Williams also wrote that executives at the two main hospitals in El Dorado County, Marshall Medical and Barton Health, “do not believe that a careful, phased-in approach to relaxing of stay-at-home orders would put them at undue risk.”
“For these reasons – the steps we took early on in the pandemic, the low number of cases in our County, the preparations of our health care providers for a surge in patients should it occur, and the overall compliance with both the Governor’s Order and my directive – I am letting the County’s stay-at-home directive expire,” she continued.
The county Board of Supervisors will hold a special meeting at 1 p.m. Tuesday, with agenda items including “an update from County Counsel regarding the County’s obligation to adhere to orders from the Governor” and an update from Williams on “her plan for a phased re-opening approach.”
The agenda also says the board will provide direction to staff about further actions to be taken, “including whether to send a letter to the Governor requesting approval to relax his current stay-at-home orders in El Dorado County.”
Tuesday’s meeting will be held virtually via Zoom teleconferencing and is open to public participation.
El Dorado County is the first in the state to announce it will let its countywide stay-at-home order expire before the statewide order is listed, though a few sparsely populated counties including Alpine, Glenn, Inyo, Siskiyou and Tuolumne either never issued their own mandatory stay-home orders or allowed their orders to be superseded by Newsom’s order in March.

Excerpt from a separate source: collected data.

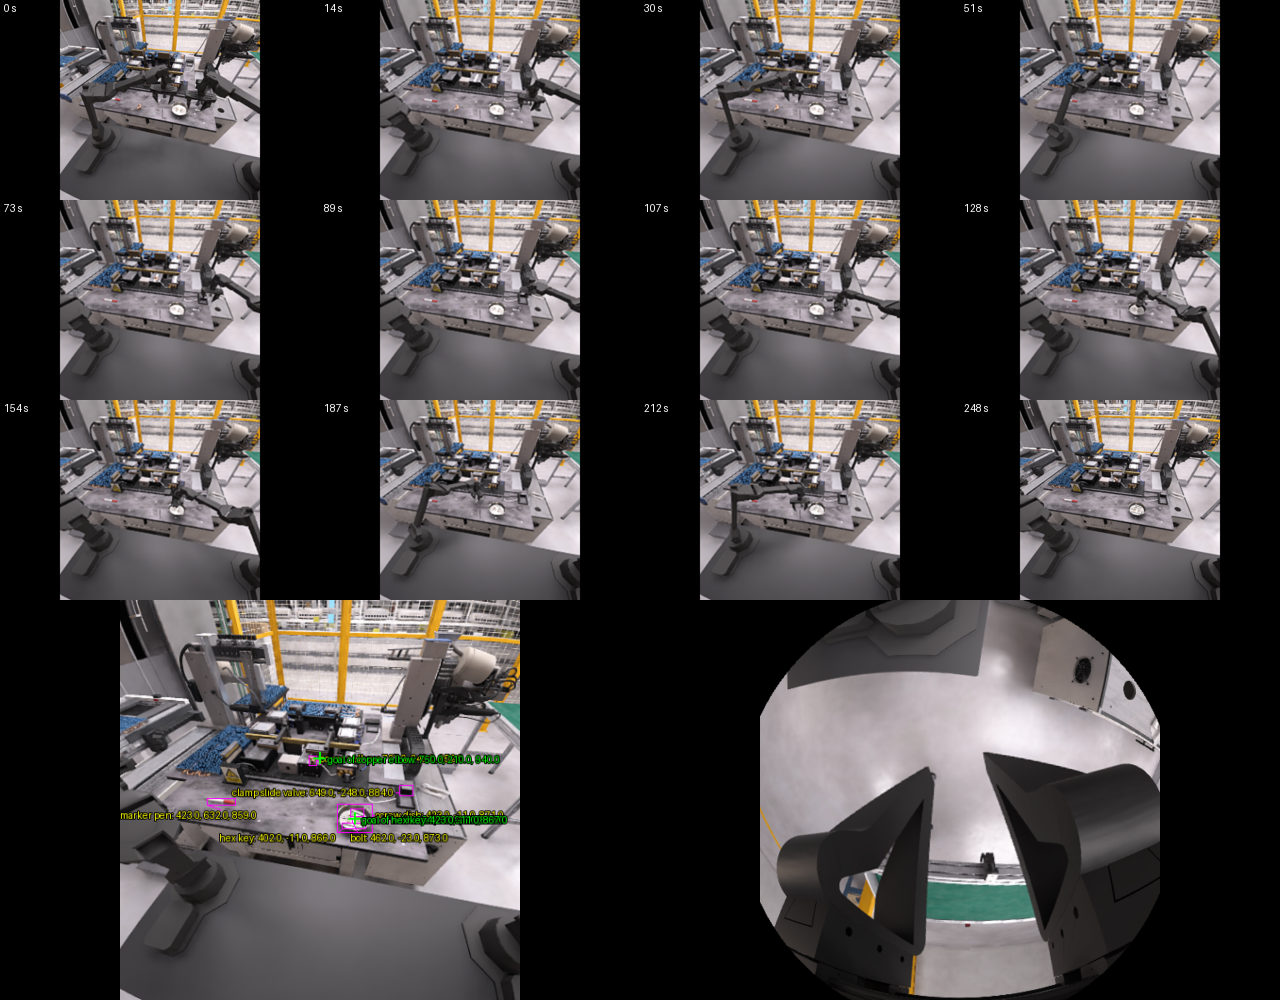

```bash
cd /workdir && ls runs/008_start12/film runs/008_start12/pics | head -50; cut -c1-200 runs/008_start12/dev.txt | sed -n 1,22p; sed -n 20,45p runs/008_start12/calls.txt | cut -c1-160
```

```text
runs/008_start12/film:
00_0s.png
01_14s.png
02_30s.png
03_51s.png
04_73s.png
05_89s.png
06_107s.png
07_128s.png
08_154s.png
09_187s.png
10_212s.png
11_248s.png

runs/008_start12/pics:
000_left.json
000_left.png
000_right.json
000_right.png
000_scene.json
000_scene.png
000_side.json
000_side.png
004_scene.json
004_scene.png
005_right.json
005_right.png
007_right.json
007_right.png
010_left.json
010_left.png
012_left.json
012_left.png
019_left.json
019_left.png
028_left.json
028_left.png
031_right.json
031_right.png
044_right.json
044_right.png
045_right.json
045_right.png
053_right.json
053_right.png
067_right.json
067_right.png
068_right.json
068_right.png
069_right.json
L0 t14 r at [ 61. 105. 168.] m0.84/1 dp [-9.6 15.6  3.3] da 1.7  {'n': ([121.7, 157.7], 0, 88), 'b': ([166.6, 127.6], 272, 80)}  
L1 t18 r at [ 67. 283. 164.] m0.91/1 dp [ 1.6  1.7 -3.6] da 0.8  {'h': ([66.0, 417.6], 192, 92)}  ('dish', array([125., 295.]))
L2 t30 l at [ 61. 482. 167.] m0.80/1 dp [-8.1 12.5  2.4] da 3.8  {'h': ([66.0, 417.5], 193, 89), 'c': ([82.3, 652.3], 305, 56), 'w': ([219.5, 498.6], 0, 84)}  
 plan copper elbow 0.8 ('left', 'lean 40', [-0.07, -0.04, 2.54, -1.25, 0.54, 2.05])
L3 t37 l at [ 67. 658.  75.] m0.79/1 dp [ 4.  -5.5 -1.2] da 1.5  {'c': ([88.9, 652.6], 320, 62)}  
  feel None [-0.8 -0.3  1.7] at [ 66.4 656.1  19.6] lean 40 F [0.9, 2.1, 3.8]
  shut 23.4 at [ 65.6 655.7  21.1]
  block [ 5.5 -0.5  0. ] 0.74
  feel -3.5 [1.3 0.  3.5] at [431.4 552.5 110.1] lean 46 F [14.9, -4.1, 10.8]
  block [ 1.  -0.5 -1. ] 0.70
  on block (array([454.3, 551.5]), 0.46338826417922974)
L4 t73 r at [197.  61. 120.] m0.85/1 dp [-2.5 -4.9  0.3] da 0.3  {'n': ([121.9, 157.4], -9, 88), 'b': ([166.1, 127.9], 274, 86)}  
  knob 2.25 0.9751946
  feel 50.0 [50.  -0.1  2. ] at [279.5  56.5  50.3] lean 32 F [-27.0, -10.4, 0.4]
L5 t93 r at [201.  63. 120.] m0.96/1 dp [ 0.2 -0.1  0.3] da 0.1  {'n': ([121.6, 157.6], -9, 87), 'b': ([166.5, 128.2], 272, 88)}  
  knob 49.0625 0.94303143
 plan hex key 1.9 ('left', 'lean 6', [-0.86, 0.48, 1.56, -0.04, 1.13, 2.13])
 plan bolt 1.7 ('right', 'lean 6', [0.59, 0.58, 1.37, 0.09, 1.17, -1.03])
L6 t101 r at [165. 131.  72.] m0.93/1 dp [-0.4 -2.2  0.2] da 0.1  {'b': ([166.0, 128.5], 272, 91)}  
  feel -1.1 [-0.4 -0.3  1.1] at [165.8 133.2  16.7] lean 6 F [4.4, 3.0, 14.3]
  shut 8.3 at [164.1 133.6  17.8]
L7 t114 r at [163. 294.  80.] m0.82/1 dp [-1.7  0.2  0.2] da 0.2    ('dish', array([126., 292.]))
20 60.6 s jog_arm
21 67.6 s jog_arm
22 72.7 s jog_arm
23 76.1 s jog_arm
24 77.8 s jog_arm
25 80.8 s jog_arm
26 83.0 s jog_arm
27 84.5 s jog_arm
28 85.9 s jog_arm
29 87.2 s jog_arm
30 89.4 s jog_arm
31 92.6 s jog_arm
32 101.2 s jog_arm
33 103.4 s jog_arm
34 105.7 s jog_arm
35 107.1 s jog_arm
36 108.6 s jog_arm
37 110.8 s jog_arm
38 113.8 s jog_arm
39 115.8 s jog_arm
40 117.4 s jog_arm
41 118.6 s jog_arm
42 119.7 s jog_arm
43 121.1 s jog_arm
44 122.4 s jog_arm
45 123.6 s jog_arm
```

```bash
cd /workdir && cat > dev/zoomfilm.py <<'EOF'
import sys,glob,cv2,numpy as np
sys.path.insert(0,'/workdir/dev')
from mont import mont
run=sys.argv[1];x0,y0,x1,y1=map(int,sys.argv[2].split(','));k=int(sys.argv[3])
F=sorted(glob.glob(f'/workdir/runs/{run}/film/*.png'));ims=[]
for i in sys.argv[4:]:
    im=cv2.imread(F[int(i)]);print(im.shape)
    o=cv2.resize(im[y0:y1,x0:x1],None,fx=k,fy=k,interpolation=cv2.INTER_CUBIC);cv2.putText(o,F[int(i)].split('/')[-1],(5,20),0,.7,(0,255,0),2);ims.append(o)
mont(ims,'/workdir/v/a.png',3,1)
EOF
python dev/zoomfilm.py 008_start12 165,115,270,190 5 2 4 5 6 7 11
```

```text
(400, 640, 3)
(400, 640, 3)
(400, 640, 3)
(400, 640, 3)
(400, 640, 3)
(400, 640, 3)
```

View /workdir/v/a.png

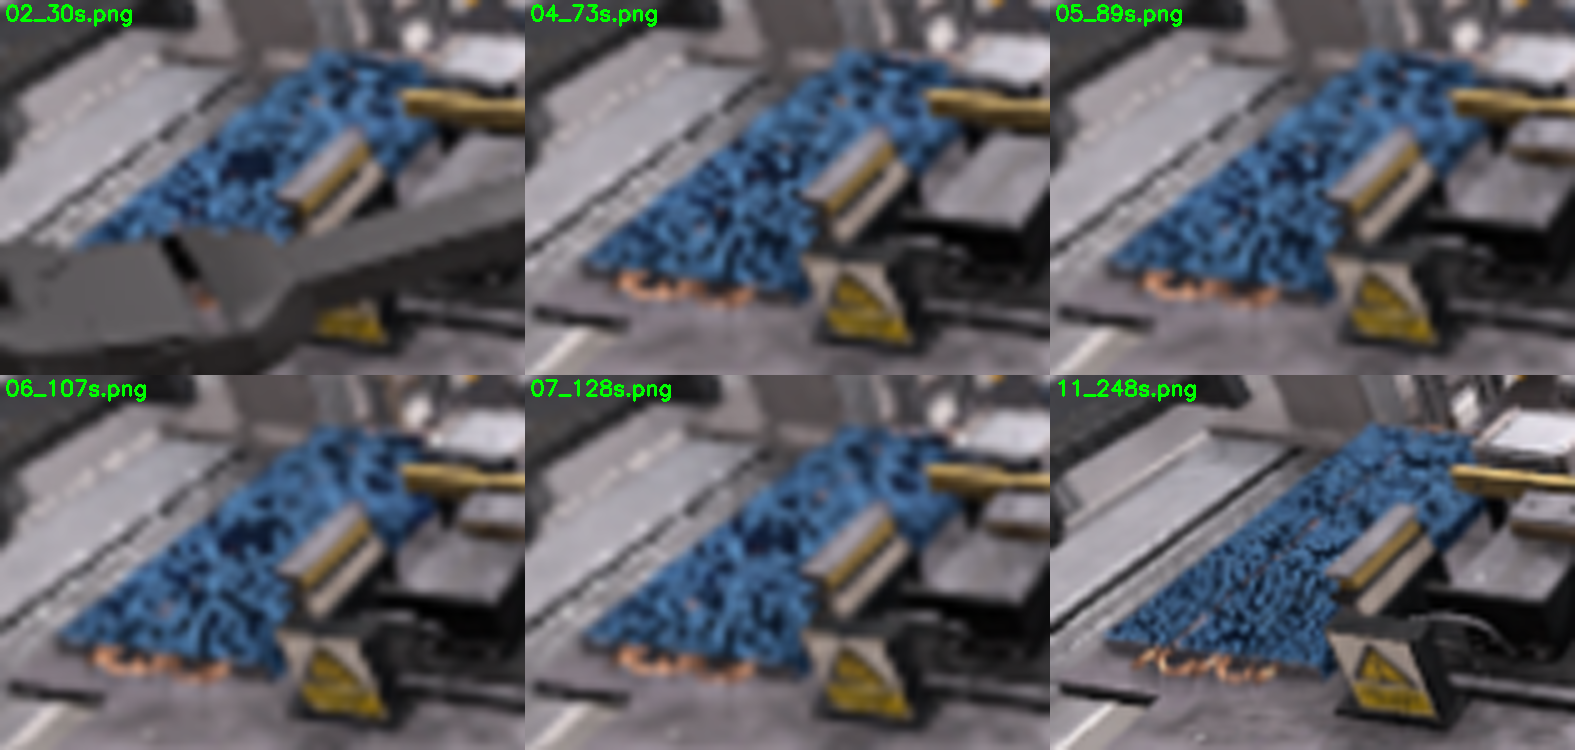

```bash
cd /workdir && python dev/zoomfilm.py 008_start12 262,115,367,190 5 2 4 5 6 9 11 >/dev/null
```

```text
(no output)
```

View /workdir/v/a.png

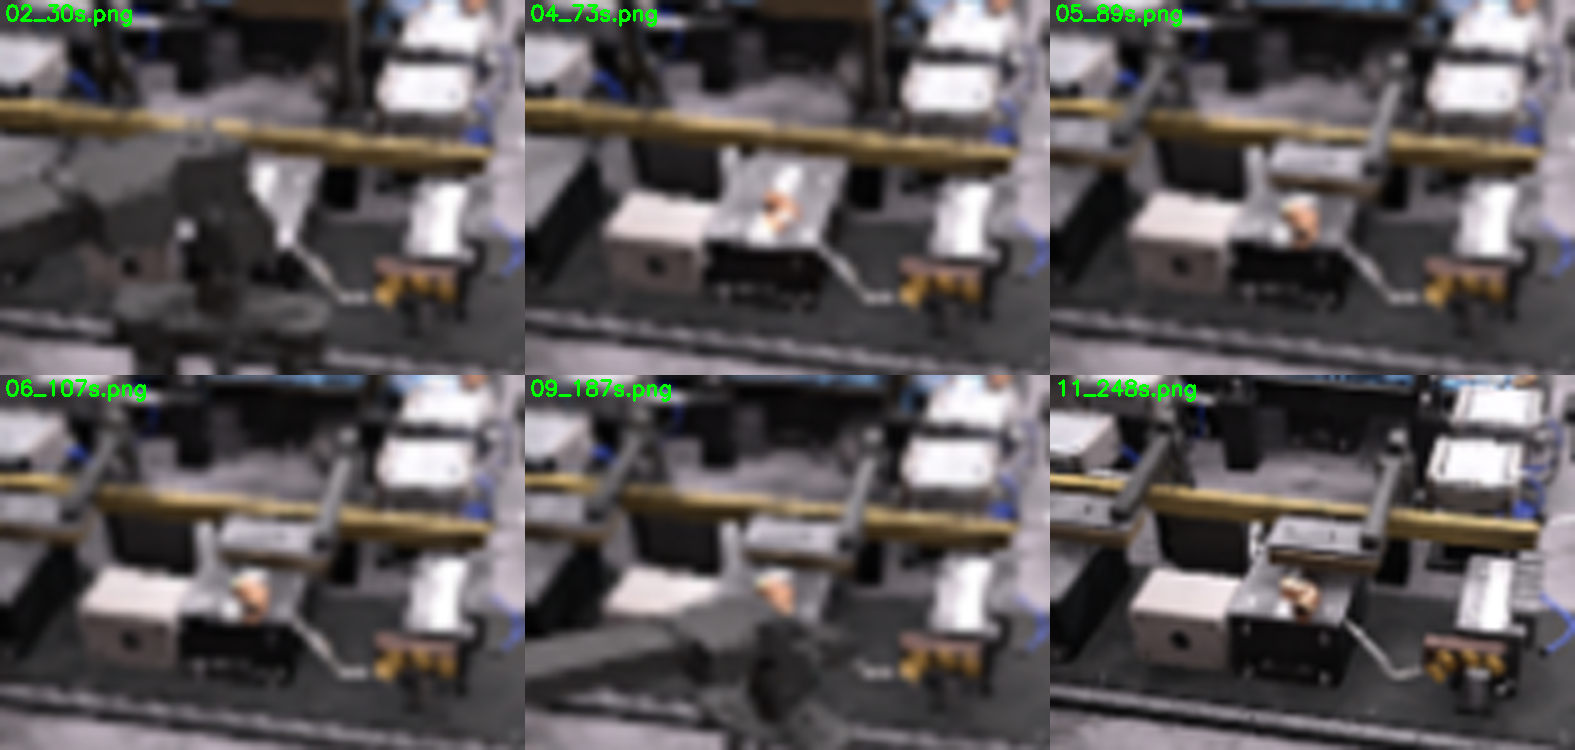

Four other counties’ orders — those of Amador, Madera, Riverside and San Diego — are set to expire Thursday, but public health officials have not yet announced whether those orders will end, be extended or be amended.
Another two counties, Mariposa and Tehama, appear to not have full stay-at-home orders in effect, but instead have orders prohibiting large gatherings. Both of those orders expire Thursday as well, with no word yet on extension.
Public health officers’ orders in the capital region’s three remaining counties — Sacramento, Placer and Yolo — currently last through Friday. Yolo officials say the county will modify and replace its shelter-in-place order, after Tuesday afternoon’s Board of Supervisors meeting but before the Friday expiration.
Local officials across several rural Northern California counties have in recent weeks called on Newsom to allow them to begin gradually reopening, pointing primarily to the economic damage suffered by several weeks of shutdown. Leaders from Butte, Colusa, Glenn, Sutter, Tehama and Yuba counties on Monday penned a letter to Newsom asking permission to began to loosen their stay-at-home orders.
Butte County’s public health department on a website dedicated to COVID-19 says it is already planning efforts to reopen, but for the moment “remains subject to the State’s Stay-at-Home Order, and does not currently have authority to modify or lift the State order to be less restrictive.” The two-county Yuba-Sutter public health officer’s stay-home order is set to expire Sunday. Colusa’s stay-at-home order expires May 8.
What has Newsom said?
Newsom has recently countered that rural parts of California face a different set of risks from the coronavirus than more densely populated urban hubs like Los Angeles County, where more than half of the state’s COVID-19 fatalities have come as of Monday. But they do still face danger from the disease, Newsom has maintained.
“So if you’re living in a community where you think, ‘Well, we’re immune, we’re OK, we’ve got this. We’re not LA, we’re not some of these other counties in the state of California,’ I hope you’ll disabuse yourself of that and consider the fact that some of the most challenging parts of the state remain some of our rural parts of our state,” Newsom said early last week.
He pointed to “testing deserts” in rural parts of California, as well as lower hospital capacities, as the challenges those areas face.